Client Alert | 1 min read | 01.23.20

In Noble Supply & Logistics, Inc., GAO sustained a pre-award protest challenging a General Services Administration request for quotations under FSS No. 51V, hardware store supplies and ancillary services. The RFQ contemplated four separate single-award blanket purchase agreements for use by the Army, Navy, Air Force, and Marines respectively, and provided that award would be made to the vendor(s) submitting the highest technically rated quotations with fair and reasonable prices. The protester challenged this methodology, alleging that it failed to meaningfully consider price as required by FAR Part 8.

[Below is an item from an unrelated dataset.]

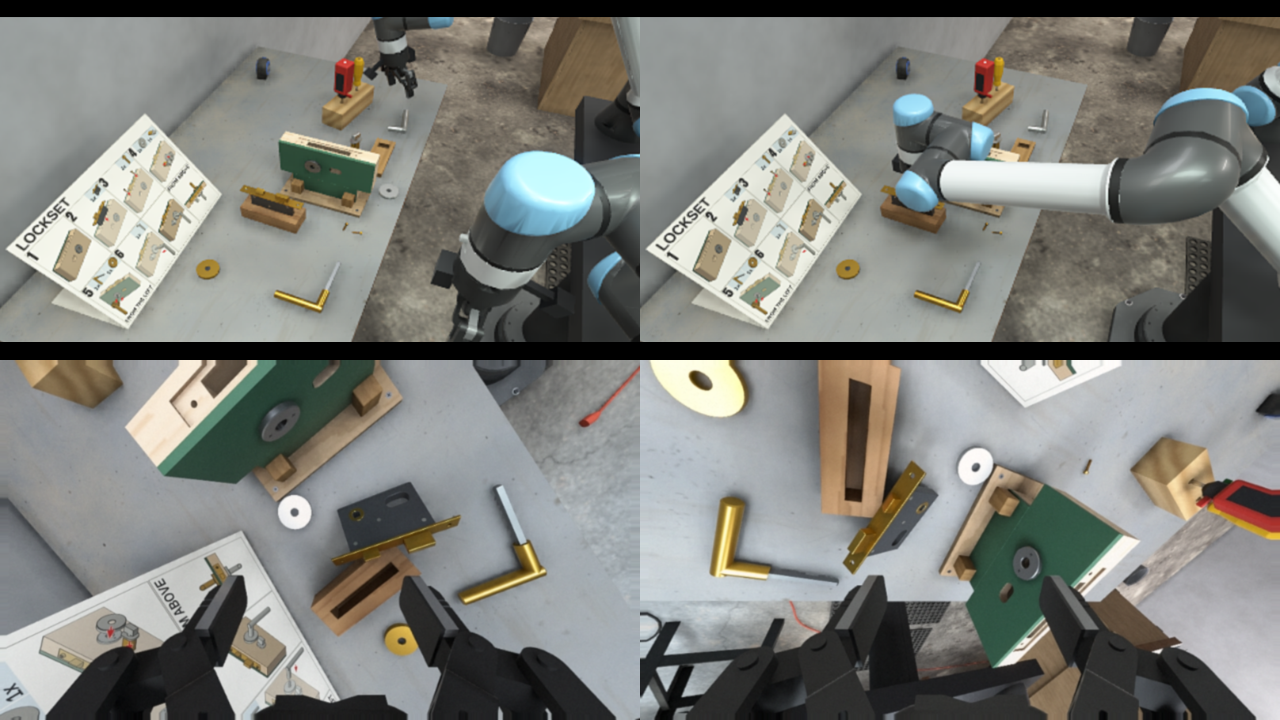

GAO sustained the protest. In so doing, GAO distinguished a prior decision in which it had sanctioned the use of Highest-Technically Rated Reasonably-Priced (HTRRP) award criteria in a FAR Part 15, multiple award negotiated procurement. GAO observed that unlike FAR Part 15, which establishes a broad continuum for the assessment of best value, FAR Part 8 requires that an order under the FSS result in the “lowest overall cost alternative” to meet the Government’s needs. According to GAO, an isolated price reasonableness determination on prices already determined reasonable by GSA at the time the schedule contracts initially were awarded failed to meaningfully consider price in the instant procurement, in contravention of applicable procurement laws and regulations. GAO also found troubling the agency’s intent to issue single-award BPAs, rather than the multiple-award IDIQ’s used in GAO’s earlier decision on this issue, because this scheme precluded the possibility of price competition at the order level.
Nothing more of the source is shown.